Imagine that during your senior year of high school, you manage to scrape and claw your way onto the varsity basketball team. You sit the bench, but you’re the first number called by the coach in most games, and you provide leadership, hustle and smarts in the twenty games you see action for your 26-2 conference championship team. But a D1 collegiate prospect you’re assuredly not – your 3.4 ppg and 2.5 apg averages don’t even rise to the level of your GPA (4.3). So you send your college applications out like everyone else in the Class of 2008, and the year of varsity hoops is but one of your many extracurriculars that you hope will give you an edge in the process. Good fortune intervenes as you are accepted into your dream school, and before you know it, you’re not only on the varsity of a national powerhouse team coming off of three straight Final Four trips, but sitting on the bench in uniform alongside several HS all-americans and actually seeing a minute-plus of playing time in a real game against a Big East opponent (he missed his only three, by the way).

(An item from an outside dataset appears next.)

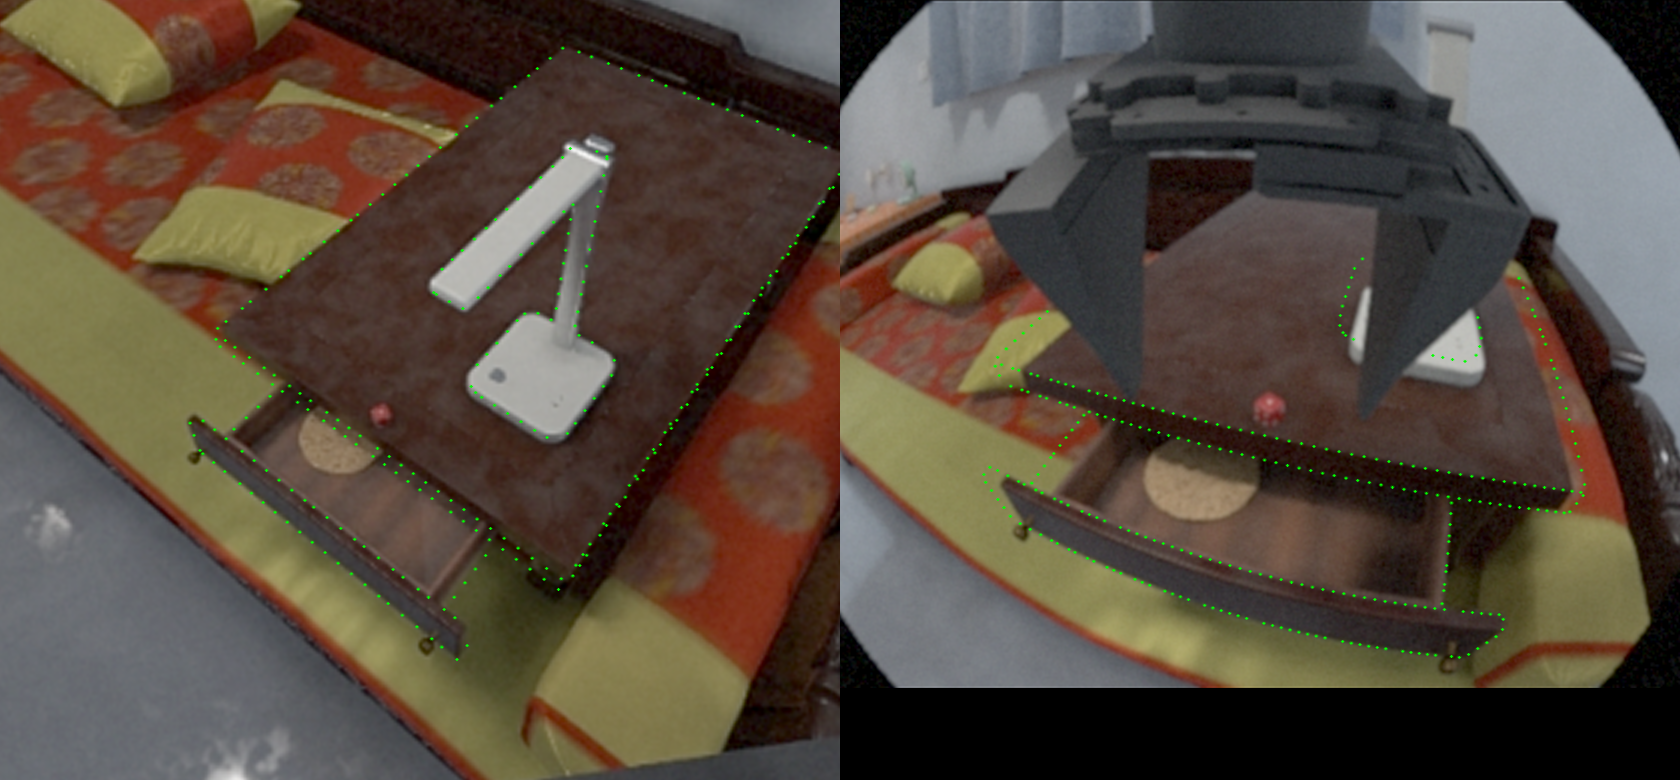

Preposterous? Nah. Meet Tyler Trapani, UCLA’s walk-on seventeenth man, who also happens to be the great-grandson of a rather illustrious presence around Westwood – John Wooden. Normally, we’d be up in arms over this clear case of nepotism, but actually, we don’t have any problem with this story. As Ben Howland said in a recent AP report, he’s just acting as a caretaker for Coach Wooden’s program, and it’s not as if Trapani’s presence on the team otherwise injures any current Bruin’s standing (apparently, for most games he sits in the stands in street clothing).
As part of the Wooden Classic festivities against Depaul on Saturday, the elder Bruin coach was there when Trapani (#4) played for ninety glorious seconds. Given that the current walk-on Bruin once as a child told his great-gramps that he already knew how to shoot the ball when “Papa” was trying to correct his form, what was the WoW’s take on his 6’0, 185-lb. scion’s all-around game?
He’s a little heavy-footed, but he works hard for a young fellow just starting college. He doesn’t have the quickness for changing direction that I always like to have.
Translation: I was too busy recruiting players like Lew Alcindor, Sidney Wicks, Walt Hazzard, Bill Walton, Marques Johnson, et al., than to go after slow-as-molasses chumps like you. Still love ya, though, kid.